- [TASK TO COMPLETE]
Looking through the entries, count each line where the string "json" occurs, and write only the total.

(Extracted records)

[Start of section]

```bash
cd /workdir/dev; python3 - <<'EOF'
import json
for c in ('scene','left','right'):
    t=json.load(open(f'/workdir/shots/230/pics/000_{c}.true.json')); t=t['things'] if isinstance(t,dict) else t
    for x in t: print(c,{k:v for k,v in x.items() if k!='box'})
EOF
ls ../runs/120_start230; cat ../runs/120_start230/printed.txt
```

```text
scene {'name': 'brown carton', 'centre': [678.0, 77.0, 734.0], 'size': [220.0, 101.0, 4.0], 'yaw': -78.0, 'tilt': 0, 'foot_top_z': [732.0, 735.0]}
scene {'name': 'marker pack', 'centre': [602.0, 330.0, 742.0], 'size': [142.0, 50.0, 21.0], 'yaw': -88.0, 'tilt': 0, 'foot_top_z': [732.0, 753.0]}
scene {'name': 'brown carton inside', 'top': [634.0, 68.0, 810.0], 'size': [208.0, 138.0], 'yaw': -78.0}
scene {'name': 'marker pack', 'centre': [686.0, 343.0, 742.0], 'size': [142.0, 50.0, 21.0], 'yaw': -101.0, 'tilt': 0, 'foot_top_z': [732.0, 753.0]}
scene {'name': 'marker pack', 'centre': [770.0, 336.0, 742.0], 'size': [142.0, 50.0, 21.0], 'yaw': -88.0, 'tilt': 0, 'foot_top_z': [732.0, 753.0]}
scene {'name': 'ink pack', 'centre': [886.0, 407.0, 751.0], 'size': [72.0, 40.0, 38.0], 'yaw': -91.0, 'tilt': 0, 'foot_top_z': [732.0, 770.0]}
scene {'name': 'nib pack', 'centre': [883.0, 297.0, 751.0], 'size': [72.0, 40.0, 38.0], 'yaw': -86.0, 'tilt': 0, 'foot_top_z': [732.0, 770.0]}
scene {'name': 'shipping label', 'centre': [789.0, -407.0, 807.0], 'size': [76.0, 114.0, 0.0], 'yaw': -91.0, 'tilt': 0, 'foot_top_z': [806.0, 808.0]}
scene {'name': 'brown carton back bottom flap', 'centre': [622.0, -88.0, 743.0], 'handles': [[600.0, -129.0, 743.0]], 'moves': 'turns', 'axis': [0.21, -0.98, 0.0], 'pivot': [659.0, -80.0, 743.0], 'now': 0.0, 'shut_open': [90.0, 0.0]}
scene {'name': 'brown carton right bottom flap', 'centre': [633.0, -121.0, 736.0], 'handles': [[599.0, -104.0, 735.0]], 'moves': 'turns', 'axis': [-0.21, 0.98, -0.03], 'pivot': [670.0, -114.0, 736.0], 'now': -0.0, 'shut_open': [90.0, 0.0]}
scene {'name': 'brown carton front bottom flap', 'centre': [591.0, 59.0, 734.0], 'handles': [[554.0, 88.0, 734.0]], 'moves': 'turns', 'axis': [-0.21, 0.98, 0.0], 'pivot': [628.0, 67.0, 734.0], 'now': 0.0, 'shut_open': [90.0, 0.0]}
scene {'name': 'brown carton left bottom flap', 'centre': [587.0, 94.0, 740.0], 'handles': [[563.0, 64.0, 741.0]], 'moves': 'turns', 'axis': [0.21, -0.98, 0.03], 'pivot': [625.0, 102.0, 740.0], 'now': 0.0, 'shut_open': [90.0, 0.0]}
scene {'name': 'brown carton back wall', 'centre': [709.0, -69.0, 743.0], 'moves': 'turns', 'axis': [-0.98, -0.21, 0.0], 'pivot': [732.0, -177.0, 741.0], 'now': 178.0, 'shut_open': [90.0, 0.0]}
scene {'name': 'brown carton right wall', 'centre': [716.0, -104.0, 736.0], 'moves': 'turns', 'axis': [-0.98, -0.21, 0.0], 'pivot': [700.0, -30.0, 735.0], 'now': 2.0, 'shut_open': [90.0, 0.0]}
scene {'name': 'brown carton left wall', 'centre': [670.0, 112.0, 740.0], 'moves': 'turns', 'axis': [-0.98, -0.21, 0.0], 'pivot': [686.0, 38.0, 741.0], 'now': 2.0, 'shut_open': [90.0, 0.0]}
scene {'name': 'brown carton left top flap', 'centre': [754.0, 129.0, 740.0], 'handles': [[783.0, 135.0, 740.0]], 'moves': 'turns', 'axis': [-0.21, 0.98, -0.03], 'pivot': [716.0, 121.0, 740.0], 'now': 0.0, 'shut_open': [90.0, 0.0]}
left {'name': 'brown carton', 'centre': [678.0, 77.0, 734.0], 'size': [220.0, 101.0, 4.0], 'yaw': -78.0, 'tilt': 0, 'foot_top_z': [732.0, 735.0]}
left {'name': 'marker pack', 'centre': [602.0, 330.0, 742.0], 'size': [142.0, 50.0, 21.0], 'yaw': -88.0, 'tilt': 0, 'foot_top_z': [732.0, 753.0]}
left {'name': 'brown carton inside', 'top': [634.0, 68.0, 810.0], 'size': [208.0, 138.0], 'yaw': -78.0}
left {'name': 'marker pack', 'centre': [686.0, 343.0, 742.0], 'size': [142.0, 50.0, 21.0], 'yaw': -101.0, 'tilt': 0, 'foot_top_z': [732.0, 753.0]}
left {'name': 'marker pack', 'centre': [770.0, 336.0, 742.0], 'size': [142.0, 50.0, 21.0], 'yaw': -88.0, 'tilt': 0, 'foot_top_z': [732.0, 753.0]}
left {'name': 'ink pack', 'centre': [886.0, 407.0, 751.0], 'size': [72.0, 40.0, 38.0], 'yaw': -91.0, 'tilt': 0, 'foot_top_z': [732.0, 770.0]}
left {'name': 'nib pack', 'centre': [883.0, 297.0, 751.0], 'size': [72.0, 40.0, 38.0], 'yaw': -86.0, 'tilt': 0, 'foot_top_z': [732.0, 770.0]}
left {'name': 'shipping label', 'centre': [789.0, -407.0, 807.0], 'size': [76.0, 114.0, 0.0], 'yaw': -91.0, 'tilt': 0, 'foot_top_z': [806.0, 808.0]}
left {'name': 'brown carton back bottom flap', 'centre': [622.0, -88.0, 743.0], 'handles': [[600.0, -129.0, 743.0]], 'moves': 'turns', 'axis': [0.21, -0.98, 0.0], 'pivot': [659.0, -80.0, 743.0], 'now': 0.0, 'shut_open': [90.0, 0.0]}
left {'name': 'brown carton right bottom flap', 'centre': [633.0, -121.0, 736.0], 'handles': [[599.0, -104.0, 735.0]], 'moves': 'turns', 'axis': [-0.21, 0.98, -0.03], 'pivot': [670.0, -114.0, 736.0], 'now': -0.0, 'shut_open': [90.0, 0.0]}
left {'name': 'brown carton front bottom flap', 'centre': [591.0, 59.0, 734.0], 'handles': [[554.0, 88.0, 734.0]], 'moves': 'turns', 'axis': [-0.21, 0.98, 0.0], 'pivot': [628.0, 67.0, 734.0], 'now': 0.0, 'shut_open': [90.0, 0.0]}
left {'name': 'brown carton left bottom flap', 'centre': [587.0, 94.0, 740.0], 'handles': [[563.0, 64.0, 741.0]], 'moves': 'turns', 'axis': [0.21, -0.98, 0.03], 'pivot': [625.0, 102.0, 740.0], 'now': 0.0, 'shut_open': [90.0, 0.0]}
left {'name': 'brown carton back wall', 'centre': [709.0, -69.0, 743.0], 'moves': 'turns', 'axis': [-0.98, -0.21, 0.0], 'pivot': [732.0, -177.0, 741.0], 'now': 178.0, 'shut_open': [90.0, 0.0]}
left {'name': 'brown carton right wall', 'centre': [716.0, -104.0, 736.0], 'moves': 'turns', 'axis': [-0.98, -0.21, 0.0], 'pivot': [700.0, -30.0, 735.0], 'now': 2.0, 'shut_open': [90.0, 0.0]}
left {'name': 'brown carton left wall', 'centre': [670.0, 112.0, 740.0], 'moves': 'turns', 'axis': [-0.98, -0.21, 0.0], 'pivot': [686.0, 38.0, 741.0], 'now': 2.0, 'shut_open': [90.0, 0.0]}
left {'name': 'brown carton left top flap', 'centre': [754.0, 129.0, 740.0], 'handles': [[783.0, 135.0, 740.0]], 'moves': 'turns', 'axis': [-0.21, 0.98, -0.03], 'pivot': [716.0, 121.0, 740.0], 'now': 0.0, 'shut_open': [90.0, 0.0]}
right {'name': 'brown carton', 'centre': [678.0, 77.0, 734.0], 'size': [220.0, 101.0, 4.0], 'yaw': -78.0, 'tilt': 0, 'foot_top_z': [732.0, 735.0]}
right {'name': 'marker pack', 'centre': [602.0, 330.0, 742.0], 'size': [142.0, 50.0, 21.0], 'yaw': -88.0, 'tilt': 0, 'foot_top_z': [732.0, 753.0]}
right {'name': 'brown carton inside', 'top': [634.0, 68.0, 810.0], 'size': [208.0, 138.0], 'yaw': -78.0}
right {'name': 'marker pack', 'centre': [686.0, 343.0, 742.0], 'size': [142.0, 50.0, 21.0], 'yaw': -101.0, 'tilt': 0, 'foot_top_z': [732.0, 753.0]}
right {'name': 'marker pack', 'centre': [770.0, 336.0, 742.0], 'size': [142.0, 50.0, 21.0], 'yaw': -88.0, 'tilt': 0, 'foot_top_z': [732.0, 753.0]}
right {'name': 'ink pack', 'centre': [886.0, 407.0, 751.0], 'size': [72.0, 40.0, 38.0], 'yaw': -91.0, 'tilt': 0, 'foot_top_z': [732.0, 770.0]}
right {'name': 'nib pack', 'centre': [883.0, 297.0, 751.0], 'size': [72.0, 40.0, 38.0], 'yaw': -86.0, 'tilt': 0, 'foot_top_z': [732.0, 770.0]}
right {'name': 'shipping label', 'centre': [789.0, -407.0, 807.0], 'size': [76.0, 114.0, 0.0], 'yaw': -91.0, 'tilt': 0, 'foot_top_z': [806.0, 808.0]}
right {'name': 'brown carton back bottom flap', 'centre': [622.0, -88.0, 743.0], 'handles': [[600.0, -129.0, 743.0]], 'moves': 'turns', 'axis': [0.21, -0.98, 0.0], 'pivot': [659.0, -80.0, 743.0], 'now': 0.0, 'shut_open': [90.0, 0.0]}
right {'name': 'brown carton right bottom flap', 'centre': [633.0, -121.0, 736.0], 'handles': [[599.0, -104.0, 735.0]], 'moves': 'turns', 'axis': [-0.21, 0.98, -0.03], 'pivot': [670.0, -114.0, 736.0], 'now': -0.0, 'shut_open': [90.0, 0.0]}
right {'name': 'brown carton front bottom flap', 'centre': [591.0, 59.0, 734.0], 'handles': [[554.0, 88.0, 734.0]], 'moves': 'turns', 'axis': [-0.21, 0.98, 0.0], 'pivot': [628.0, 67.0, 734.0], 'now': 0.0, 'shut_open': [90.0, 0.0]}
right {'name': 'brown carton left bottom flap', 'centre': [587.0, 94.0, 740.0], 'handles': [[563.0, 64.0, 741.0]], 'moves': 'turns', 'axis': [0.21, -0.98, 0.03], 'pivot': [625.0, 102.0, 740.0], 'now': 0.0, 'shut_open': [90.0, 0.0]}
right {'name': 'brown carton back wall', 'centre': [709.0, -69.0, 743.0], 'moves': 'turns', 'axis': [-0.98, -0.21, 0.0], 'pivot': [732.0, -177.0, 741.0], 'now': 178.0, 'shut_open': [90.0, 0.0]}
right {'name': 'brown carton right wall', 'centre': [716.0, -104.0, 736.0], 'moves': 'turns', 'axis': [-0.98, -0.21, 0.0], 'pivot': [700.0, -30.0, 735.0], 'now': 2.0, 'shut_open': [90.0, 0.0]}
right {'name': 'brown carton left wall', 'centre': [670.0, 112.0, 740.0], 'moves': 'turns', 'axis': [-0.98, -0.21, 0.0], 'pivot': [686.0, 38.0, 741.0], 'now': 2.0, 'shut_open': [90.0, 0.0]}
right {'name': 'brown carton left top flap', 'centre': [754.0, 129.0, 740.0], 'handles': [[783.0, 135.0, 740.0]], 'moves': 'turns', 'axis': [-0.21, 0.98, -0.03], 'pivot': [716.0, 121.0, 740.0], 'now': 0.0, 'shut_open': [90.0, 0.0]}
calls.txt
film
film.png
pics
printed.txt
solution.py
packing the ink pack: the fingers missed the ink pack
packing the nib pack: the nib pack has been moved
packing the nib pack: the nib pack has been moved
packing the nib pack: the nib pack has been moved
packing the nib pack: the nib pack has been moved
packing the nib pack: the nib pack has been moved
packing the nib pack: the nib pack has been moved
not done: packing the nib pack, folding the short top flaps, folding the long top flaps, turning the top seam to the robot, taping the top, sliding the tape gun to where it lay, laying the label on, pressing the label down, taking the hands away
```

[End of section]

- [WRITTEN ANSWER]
2